Makale özeti ve diğer detaylar.
Bir ülkede meydana gelen para, bankacılık, dış borç, ödemeler dengesi veya reel sektör krizleri makro açıdan ülke ekonomisini, mikro açıdan da işletmeleri genellikle olumsuz yönde etkiler. Krizle birlikte ortaya çıkan döviz kuru artışları, para ve sermaye piyasasındaki gelişmeler, değişken faizli borçlanma-dan kaynaklanan finansman giderleri, düşük kapasite kullanımından doğan boş kapasite maliyetleri işletmenin mali tablolarını da doğrudan etkiler. Etkinin büyüklüğü ve yönü krizin niteliğine ve uygulanan muhasebe politikasına göre değişir. Bu bakımdan kriz dönemlerinde uygulanan muhasebe politikaları ve krizin mali tablo üzerindeki etkisi olağan faaliyetlerden ayrı bir başlık altında veya mali tablo dipnotlarında raporlanmalıdır. Zira bu, muhasebenin tam açıklama, sosyal sorumluluk ve kamunun aydınlatılması ilkelerinin bir gereğidir.

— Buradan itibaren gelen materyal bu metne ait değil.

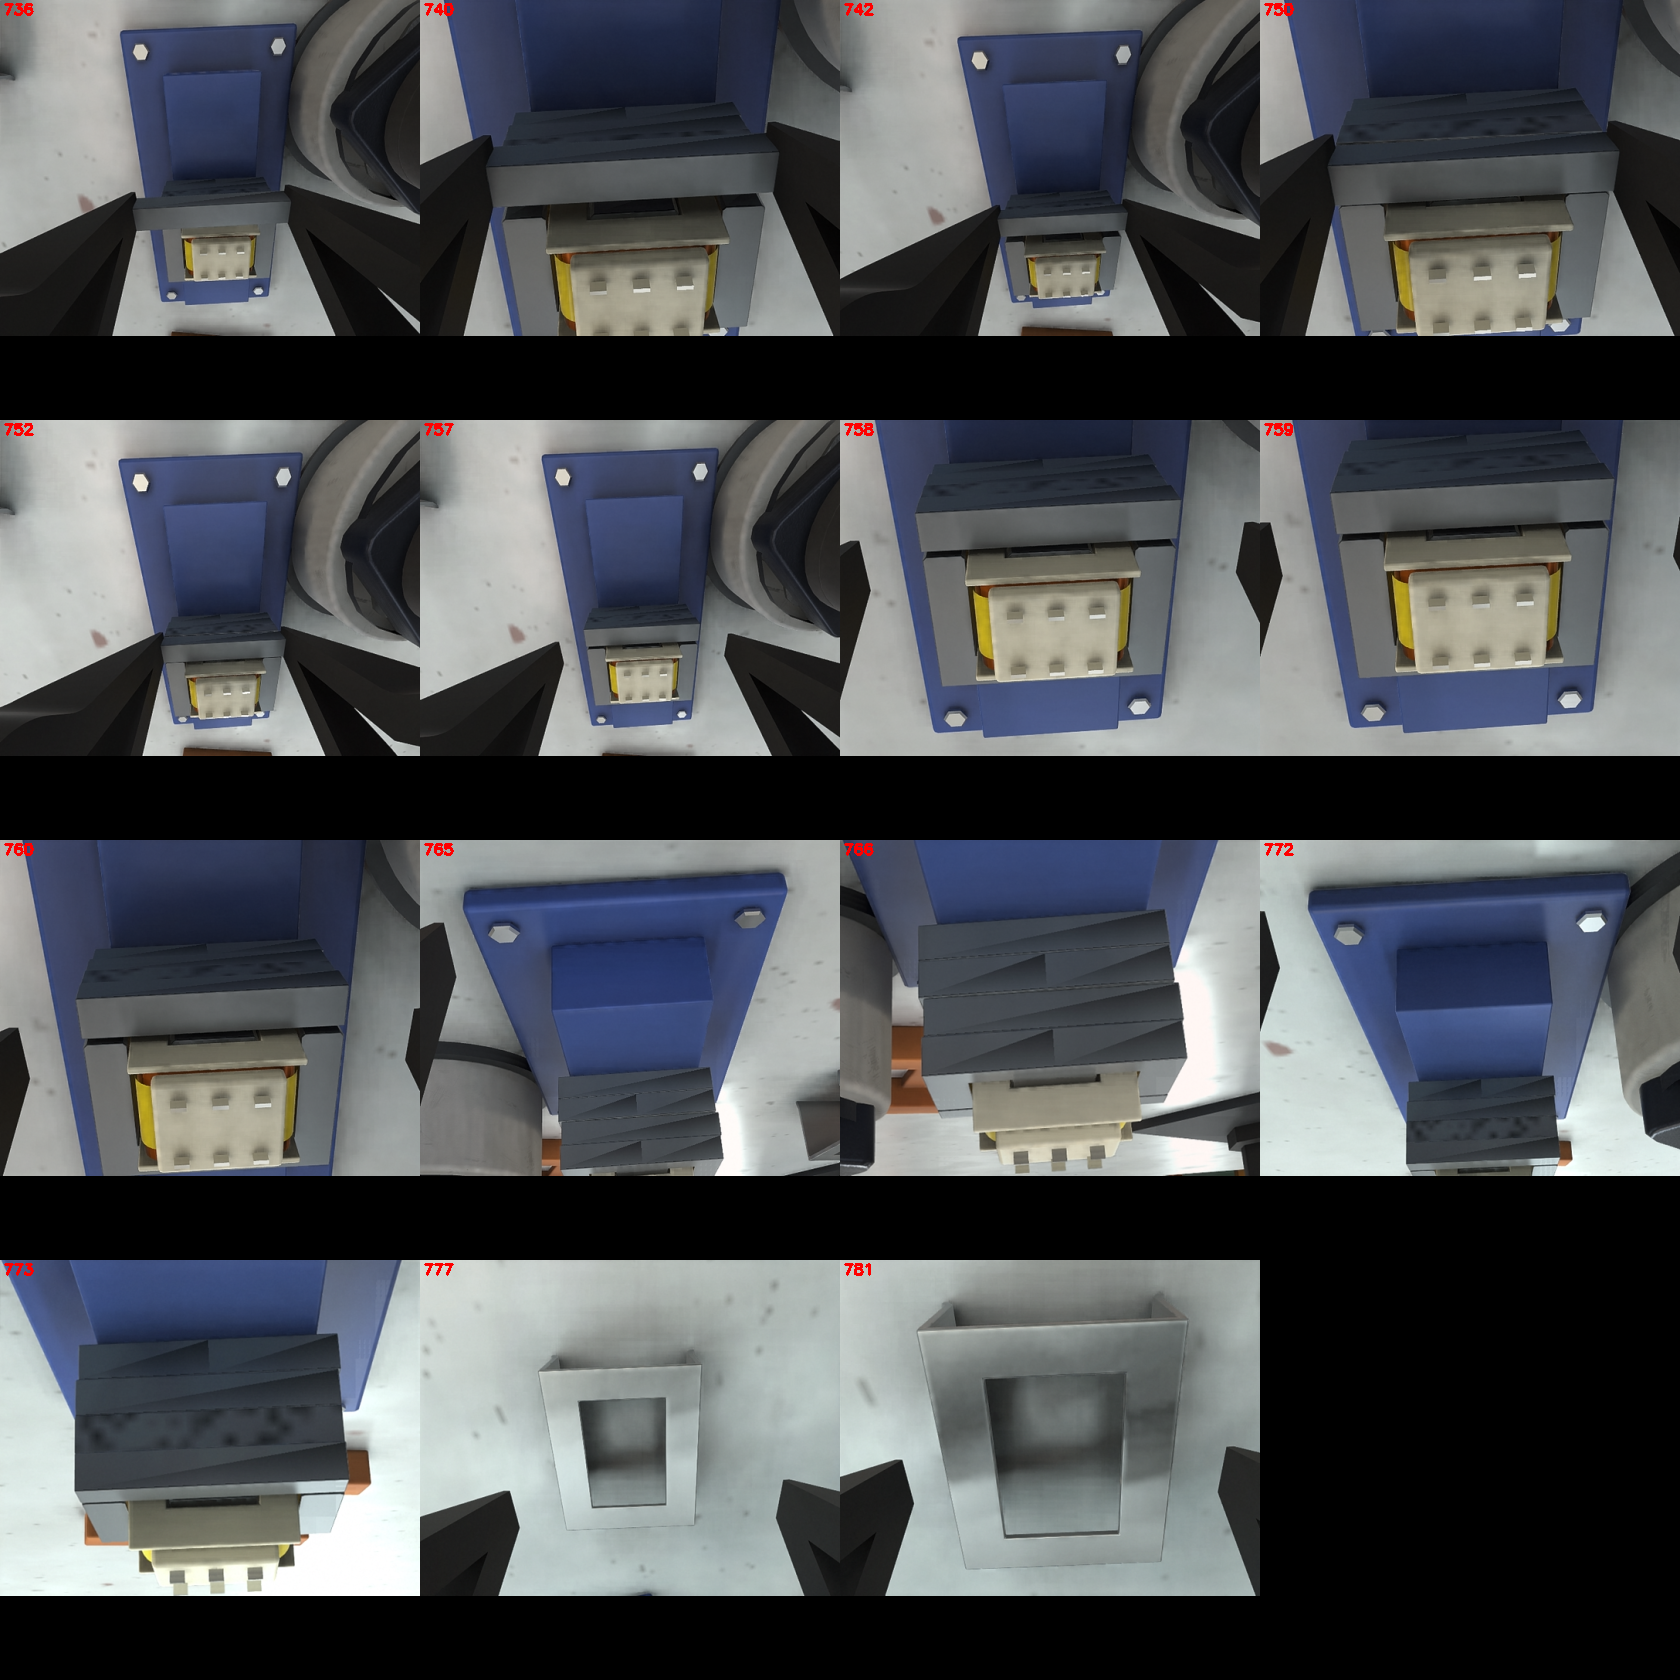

Economic crisis such as banking, foreign debt, balance of payments and reel sector affect negatively both economy and business in terms of macro and micro respectively. Most direct effect of the crisis on accounting occurs in financial statements. Reflection of the crisis on financial statements have realized through exchange rate increases, irregularity in money and capital markets, financial costs emerging from variable-based interest rate, and costs derived from idle capacity usage. The greatness of the effect and its direction depends on character of the crisis and accounting policies adapted. Therefore, adapted accounting policies in the period of the crisis should be disclosed in footnote of financial statements. If needed, the effect of the crisis on financial statements should take place in financial statements under a separate title. This approach is more consistent with public disclosure and accounting principles such as full disclosure and social accountability.